Traffic flowed smoothly during the morning commute Wednesday. It wasn't bumper to bumper or even congested thanks to a newly completed Caltrans road widening project two years in the making.
"Each individual should recognize about a 16 minute savings in time. That is a big difference for those who want to get through this area especially through peak hours," Dennis Agar, Caltrans director for District 10, said.
The Highway 99 project started in Stockton and runs all the way to the Yosemite exit at Highway 120.
Andrew Chesley, the executive director of the San Joaquin Council of Governments, said this project will not only save drivers time, but it will help the entire state's economy.
"Highway 99 has been referred to as the main street of California. It's the work horse of the state of California. When you look at the percentage of truck traffic, this is the place where commodity and goods movement really makes a difference," Chesley said.

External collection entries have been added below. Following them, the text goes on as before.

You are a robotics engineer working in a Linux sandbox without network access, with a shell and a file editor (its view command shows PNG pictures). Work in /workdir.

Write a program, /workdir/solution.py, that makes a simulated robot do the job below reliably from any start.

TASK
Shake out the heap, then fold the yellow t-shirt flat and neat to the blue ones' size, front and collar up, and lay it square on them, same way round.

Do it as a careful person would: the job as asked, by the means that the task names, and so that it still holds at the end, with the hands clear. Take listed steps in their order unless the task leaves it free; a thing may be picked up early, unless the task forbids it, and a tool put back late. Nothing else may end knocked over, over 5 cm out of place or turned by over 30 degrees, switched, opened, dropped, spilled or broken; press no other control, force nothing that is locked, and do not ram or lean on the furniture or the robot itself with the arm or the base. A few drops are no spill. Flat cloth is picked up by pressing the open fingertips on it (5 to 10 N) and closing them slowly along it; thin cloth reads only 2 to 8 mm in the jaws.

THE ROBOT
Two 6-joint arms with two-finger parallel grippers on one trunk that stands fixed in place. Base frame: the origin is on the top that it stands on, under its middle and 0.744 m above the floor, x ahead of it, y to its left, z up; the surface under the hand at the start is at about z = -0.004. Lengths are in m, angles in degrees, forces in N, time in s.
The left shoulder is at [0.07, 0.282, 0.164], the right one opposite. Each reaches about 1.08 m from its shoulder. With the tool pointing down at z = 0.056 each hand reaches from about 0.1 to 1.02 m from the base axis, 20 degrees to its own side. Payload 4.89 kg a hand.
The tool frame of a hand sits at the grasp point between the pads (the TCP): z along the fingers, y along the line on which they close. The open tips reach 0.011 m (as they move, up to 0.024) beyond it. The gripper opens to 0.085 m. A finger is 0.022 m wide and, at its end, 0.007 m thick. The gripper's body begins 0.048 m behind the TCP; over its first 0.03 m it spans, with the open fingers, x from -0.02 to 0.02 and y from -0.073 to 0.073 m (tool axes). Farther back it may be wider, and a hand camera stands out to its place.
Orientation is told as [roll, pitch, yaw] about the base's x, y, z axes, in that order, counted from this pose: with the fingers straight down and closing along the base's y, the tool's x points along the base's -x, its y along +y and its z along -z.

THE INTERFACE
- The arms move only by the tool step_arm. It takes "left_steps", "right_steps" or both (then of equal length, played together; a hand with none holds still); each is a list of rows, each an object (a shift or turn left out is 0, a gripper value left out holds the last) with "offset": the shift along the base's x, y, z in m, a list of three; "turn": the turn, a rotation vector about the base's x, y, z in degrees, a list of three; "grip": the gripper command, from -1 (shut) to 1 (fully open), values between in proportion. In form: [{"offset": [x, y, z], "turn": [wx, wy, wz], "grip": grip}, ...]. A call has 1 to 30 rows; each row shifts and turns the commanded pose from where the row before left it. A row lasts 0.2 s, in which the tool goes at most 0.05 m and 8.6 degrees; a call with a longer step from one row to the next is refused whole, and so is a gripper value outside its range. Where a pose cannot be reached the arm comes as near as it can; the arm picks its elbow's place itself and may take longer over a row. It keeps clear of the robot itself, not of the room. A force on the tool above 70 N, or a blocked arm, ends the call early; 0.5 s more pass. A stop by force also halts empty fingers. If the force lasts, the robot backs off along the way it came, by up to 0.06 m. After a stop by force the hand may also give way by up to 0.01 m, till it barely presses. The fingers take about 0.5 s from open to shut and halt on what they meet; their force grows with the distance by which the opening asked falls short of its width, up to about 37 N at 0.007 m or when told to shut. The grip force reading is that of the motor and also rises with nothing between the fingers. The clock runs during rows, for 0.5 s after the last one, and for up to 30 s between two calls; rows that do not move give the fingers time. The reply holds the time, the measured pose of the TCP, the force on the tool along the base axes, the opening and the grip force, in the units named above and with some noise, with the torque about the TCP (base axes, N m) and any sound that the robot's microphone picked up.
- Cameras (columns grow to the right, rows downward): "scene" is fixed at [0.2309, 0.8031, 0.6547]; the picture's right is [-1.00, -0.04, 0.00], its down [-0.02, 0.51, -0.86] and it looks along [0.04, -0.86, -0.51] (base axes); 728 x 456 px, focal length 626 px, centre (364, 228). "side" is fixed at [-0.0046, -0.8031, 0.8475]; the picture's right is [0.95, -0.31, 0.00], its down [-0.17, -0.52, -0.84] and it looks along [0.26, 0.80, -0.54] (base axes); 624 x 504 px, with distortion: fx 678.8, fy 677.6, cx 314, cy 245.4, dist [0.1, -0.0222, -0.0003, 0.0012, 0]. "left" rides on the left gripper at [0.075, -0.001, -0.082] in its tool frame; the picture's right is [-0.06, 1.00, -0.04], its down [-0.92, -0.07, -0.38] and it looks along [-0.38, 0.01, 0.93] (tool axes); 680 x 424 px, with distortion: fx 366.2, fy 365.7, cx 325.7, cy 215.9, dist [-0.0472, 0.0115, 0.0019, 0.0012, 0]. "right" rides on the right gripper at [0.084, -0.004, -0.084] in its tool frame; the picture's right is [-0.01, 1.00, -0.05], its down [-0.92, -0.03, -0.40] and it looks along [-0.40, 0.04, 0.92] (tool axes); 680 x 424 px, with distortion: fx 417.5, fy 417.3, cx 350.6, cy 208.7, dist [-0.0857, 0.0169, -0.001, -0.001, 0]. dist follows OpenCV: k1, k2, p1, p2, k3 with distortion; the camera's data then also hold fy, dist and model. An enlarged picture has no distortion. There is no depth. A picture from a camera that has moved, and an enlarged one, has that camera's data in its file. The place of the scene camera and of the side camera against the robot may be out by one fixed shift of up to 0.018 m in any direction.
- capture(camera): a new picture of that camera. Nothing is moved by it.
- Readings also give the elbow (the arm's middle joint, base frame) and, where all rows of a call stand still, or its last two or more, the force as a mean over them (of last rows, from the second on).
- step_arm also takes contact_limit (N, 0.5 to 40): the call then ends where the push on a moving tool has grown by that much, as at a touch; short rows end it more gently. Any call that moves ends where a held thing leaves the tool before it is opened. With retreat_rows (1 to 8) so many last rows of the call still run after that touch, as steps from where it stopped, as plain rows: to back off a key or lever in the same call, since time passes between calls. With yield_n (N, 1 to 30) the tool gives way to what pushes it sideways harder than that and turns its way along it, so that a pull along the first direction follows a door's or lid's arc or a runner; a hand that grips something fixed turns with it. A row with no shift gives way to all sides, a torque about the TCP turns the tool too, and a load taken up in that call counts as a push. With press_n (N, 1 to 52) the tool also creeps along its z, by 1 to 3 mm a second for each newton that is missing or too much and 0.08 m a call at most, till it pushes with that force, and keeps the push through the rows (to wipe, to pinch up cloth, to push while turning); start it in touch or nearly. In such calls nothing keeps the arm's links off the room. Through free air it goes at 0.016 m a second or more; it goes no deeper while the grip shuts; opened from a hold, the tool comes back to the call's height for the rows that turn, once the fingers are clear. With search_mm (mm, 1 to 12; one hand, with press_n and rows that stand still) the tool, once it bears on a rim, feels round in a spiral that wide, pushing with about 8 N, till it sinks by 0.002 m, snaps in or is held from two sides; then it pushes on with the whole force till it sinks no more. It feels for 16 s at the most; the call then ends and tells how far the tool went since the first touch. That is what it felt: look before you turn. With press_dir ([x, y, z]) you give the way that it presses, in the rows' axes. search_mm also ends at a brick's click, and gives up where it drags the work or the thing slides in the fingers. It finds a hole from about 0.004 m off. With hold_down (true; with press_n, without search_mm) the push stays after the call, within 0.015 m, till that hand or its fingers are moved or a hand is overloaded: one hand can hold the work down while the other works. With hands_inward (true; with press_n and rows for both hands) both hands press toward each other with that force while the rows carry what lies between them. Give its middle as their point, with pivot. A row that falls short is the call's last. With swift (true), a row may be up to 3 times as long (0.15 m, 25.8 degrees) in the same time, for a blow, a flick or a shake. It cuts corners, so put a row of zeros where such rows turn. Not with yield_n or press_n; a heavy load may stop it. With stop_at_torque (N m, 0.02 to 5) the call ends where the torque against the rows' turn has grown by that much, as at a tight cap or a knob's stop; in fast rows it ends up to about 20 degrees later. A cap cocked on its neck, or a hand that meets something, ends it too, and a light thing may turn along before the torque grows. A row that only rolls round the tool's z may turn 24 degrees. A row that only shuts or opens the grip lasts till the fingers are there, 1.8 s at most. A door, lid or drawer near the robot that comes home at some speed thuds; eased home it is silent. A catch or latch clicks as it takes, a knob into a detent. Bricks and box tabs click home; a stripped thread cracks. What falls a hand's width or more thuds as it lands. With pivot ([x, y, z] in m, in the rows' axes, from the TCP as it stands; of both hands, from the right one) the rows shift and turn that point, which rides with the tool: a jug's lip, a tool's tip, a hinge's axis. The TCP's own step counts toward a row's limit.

Along with the widening of Highway 99 to six lanes, Chesley said Lathrop and French Camp Roads are now more user friendly. The new on- and off-ramps encourage drivers to get off the road and spend money in Manteca.
"French Camp Road is definitely easier to get on and off, both as a safety prospective and an operational prospective, and here at Lathrop Road, a real entrance now to the city of Manteca," Chesley said.
The project was funded by two voter measures -- $89 million came from a 2006 voter-approved transportation bond. The remaining $36 million came from a local 1 cent sales tax.
"It really pulls together a project that is the wish and the will of the state of California," Chesley said.
The project also constructed a sound barrier wall for residents and a concrete median to improve safety.